I remember my first day of college. I was nervous, probably late, and up at six. It was still dark outside. I was anxious to see the patches of road which I knew would all too soon grow familiar as day after day I would pass by them, pass time by them, and even keep time by them.
The route was unfamiliar to me, and when I at last got through back roads and made it to the highway the entrance ramp brought to me up to a stretch of road overlooking a great expanse below. Mountains vaulting before me, behind me, and in the distant sky. The rising sun was dying the clouds a misty violet- highlighting them in brilliant gold- and rays were shooting down into the valley casting deep purple shadows. The beauty caught my breath and brought tears to my eyes. This is what I'd see every morning. Thank you, God.
Such gifts of beauty have been frequent in my many excursions. I've known sunny days so delightful- with the wind in my face and music playing in my ears and the sweet taste of freedom in my mouth- that made me so happy I thought I could burst. And I've known days driven in torrents- when the rain came down so hard and the roads were so slick or the snow so deep that I felt first terror- and then a surrender taking over my soul as I sensed the fragility of life and the safety of my Father's loving arms.

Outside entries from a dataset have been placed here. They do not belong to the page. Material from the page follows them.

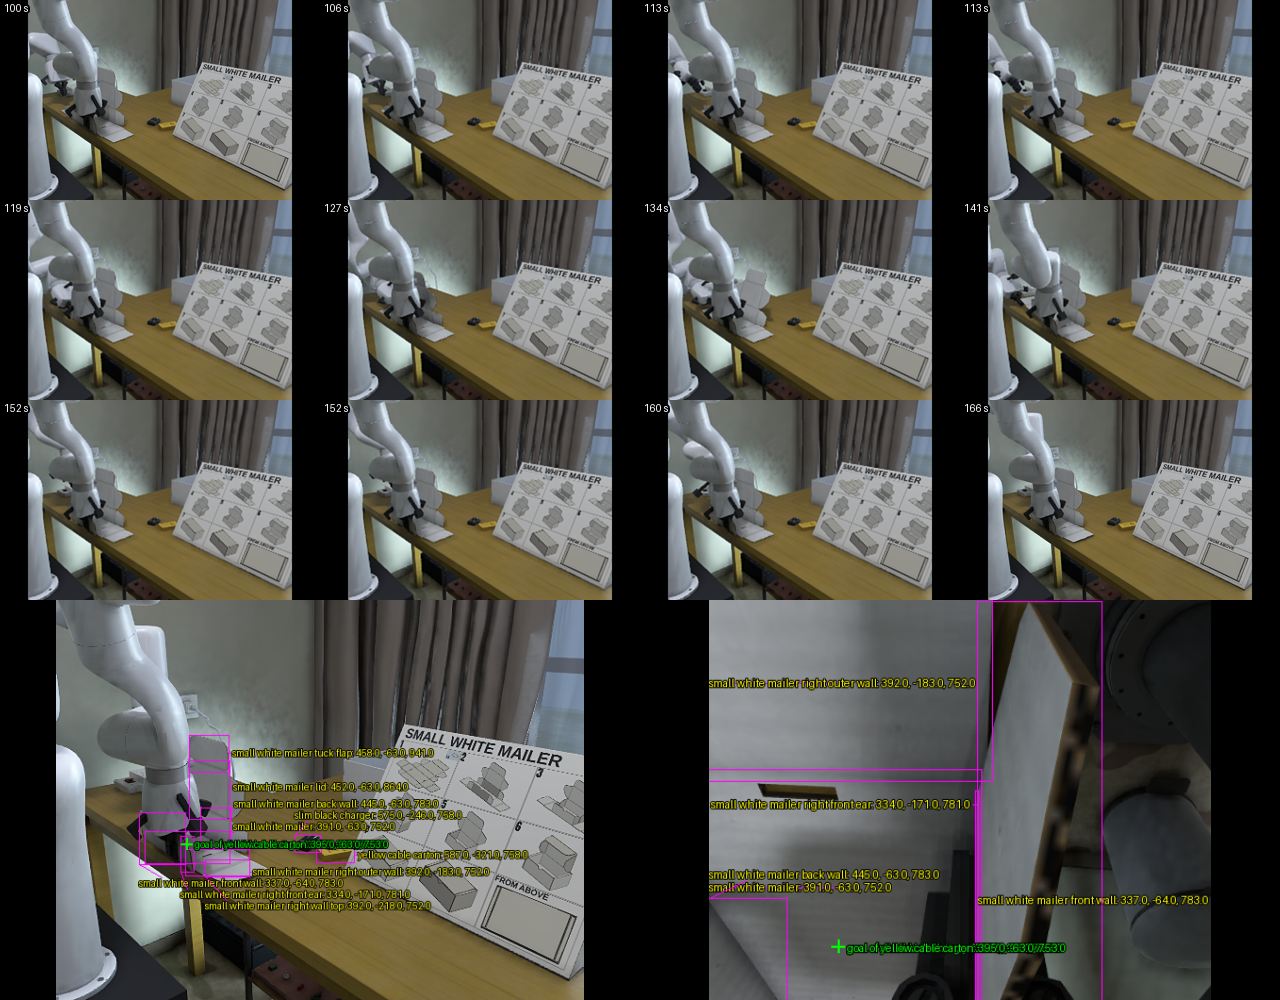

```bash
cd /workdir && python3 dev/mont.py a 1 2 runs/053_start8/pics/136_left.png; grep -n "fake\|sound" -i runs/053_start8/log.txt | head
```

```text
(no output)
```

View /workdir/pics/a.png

I remember once I was driving home on a wet day and I came to a blind T- where there should have been a traffic light (I have since rerouted to avoid that turn) and where parked cars made it difficult to see oncoming traffic. I took the turn quickly to take advantage of what visibility I had at the moment, and the back of the car slid out. Back and forth the car s-curved... I felt my blood chill within me as I felt what could have happened if there had been a bit more momentum or if anything- or anyone- had been nearby.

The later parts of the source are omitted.